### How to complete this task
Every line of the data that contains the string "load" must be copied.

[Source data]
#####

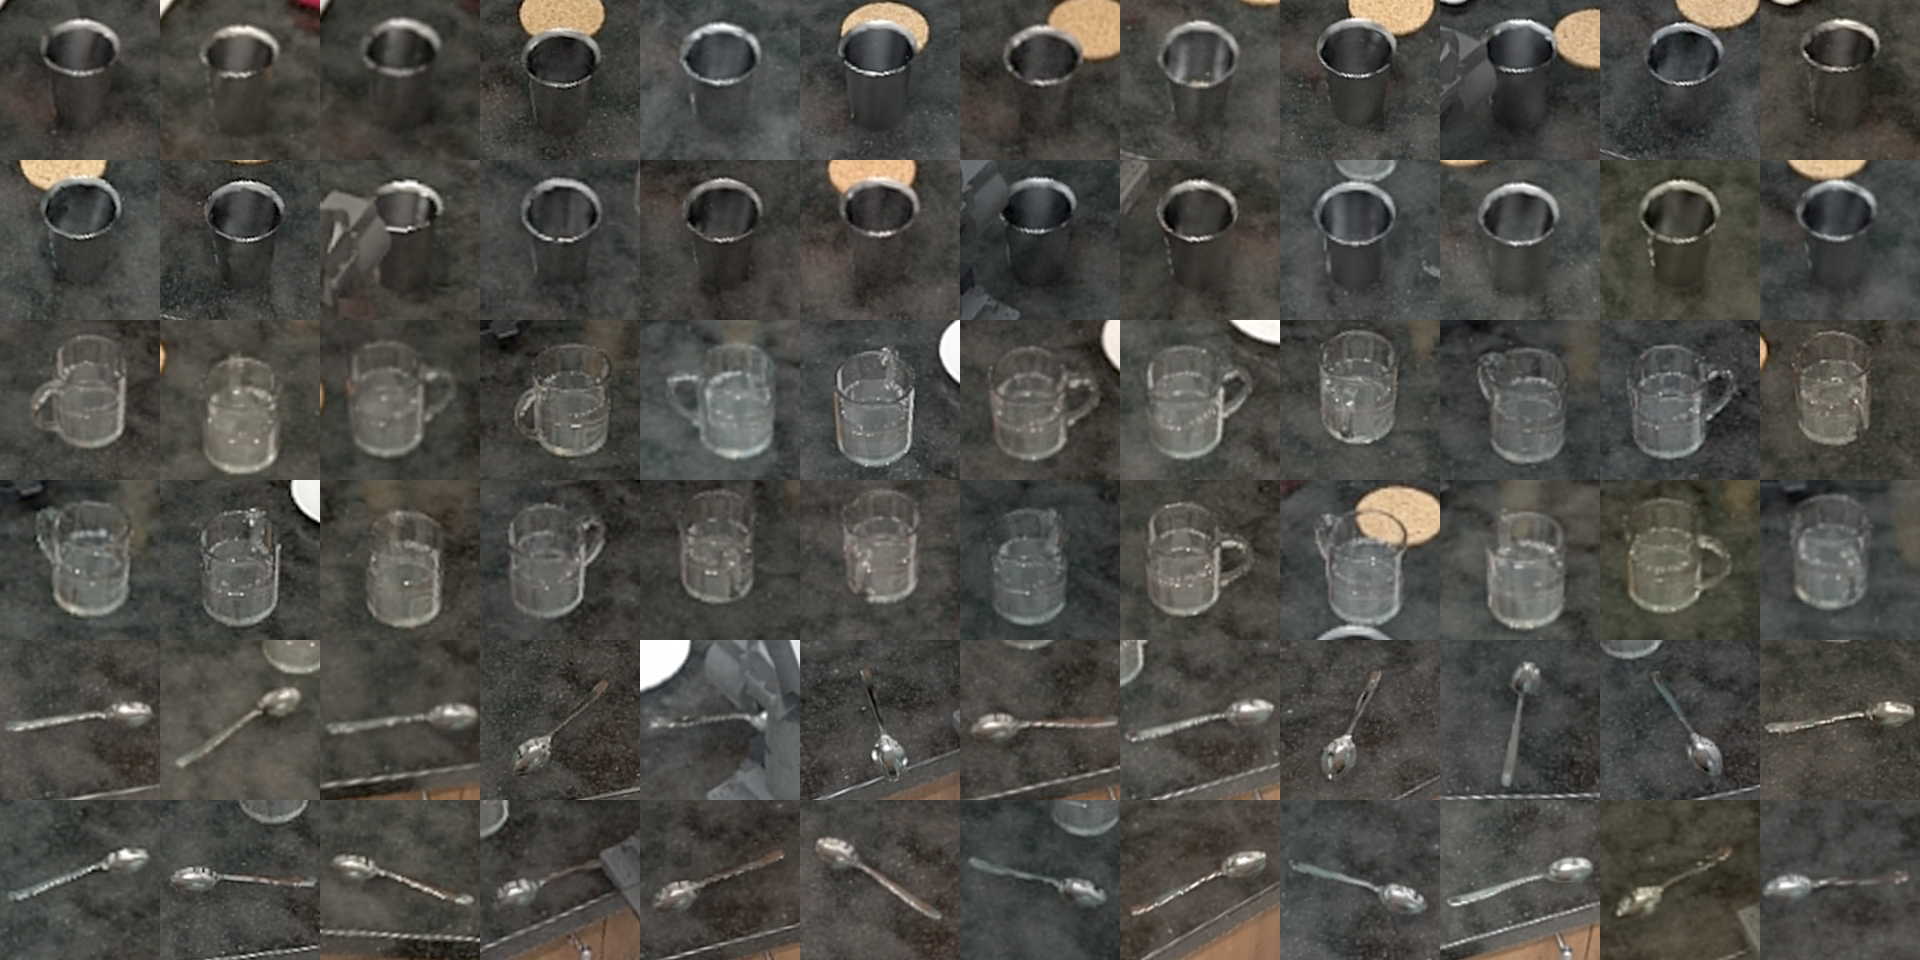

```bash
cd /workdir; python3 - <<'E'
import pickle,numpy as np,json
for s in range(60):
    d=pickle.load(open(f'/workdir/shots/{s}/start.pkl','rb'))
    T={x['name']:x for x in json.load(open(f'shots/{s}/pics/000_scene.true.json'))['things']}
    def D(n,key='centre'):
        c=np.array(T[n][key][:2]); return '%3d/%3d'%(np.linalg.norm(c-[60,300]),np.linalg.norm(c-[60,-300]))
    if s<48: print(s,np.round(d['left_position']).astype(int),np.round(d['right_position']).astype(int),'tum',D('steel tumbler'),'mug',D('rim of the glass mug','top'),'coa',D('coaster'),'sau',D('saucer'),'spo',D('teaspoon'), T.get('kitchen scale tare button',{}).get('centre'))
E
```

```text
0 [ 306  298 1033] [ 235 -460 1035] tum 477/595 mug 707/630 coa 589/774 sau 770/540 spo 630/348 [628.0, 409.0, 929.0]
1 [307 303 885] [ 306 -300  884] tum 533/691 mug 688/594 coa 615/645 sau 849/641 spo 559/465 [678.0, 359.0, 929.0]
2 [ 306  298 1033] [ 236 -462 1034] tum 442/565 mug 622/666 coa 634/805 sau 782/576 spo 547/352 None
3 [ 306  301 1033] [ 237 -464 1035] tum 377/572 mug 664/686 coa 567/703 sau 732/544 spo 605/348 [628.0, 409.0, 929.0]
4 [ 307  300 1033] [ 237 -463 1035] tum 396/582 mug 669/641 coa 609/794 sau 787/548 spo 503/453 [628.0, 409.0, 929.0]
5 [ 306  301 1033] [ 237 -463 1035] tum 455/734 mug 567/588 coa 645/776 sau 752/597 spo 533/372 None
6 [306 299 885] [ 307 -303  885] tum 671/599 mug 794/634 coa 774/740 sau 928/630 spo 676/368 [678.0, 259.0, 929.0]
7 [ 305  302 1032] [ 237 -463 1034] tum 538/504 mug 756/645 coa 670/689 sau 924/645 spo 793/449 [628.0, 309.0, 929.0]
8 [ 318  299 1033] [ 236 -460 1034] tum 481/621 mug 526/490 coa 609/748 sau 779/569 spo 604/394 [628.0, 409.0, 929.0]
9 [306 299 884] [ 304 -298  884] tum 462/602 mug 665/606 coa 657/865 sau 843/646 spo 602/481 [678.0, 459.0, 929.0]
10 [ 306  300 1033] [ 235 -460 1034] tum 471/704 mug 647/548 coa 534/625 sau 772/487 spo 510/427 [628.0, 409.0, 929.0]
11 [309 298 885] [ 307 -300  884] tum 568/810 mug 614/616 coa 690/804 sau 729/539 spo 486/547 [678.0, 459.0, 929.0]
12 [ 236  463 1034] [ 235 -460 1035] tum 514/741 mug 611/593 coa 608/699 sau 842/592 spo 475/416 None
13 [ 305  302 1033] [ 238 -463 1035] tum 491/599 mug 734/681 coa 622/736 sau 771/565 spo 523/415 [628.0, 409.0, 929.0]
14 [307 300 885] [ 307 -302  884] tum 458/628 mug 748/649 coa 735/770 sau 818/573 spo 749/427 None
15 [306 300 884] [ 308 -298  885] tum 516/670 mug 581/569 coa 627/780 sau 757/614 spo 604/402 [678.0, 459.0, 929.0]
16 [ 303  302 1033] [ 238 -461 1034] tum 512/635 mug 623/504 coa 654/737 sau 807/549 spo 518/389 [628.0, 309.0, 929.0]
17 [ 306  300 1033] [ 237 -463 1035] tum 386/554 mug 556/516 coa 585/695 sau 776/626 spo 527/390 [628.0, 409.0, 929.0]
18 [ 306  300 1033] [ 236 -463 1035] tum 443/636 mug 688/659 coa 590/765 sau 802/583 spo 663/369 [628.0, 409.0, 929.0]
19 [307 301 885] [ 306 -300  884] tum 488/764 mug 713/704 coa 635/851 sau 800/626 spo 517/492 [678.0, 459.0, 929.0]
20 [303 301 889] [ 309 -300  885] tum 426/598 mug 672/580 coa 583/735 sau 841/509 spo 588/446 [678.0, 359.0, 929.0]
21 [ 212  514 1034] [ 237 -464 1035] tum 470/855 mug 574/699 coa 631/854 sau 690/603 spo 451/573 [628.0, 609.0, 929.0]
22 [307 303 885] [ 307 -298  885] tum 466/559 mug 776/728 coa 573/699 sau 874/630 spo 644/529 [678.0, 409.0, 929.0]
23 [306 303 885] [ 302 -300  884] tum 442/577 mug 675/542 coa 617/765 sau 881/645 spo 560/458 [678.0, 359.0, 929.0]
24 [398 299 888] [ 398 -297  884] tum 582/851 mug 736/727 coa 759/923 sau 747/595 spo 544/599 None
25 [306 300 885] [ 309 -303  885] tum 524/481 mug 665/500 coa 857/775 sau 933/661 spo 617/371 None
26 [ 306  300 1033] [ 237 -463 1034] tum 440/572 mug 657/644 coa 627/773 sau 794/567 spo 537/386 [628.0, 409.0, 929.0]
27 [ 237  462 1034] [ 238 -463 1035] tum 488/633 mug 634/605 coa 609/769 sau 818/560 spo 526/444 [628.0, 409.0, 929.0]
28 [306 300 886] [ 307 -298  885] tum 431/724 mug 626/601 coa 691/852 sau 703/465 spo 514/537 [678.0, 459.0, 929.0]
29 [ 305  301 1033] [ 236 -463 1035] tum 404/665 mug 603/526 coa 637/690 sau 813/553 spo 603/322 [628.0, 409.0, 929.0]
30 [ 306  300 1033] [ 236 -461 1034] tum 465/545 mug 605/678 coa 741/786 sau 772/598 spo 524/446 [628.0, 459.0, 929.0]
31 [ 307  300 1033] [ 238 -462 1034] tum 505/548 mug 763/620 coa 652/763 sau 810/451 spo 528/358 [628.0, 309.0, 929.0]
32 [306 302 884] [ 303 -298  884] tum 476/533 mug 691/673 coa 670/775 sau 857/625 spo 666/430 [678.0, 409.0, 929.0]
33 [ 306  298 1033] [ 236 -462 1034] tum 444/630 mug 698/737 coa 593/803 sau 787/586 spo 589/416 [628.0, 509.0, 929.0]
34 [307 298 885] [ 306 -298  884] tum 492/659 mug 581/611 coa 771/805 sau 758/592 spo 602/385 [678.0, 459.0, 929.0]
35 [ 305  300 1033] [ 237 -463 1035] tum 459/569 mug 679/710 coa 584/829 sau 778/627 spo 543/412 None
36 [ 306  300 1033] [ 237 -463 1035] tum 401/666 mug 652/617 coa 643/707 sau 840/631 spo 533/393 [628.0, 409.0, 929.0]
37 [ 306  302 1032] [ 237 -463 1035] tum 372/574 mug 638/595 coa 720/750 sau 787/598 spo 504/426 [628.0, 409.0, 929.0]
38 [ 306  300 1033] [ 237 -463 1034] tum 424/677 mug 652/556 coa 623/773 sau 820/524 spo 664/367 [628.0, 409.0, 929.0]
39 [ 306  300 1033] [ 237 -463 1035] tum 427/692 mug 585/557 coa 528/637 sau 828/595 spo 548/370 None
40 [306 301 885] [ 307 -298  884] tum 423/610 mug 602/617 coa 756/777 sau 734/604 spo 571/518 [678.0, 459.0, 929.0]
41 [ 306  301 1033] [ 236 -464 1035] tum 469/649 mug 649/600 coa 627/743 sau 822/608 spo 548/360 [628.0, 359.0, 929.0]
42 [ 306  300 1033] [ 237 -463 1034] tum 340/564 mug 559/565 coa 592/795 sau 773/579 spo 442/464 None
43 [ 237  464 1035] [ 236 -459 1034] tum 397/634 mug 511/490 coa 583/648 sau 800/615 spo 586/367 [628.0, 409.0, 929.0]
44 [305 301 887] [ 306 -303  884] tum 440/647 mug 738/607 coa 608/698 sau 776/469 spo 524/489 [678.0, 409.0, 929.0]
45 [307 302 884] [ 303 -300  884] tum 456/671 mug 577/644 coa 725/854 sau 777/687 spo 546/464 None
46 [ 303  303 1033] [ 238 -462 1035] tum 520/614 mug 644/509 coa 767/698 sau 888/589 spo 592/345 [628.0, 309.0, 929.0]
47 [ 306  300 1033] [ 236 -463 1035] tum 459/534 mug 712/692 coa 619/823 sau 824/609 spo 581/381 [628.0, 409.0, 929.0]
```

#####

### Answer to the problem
    d=pickle.load(open(f'/workdir/shots/{s}/start.pkl','rb'))
    T={x['name']:x for x in json.load(open(f'shots/{s}/pics/000_scene.true.json'))['things']}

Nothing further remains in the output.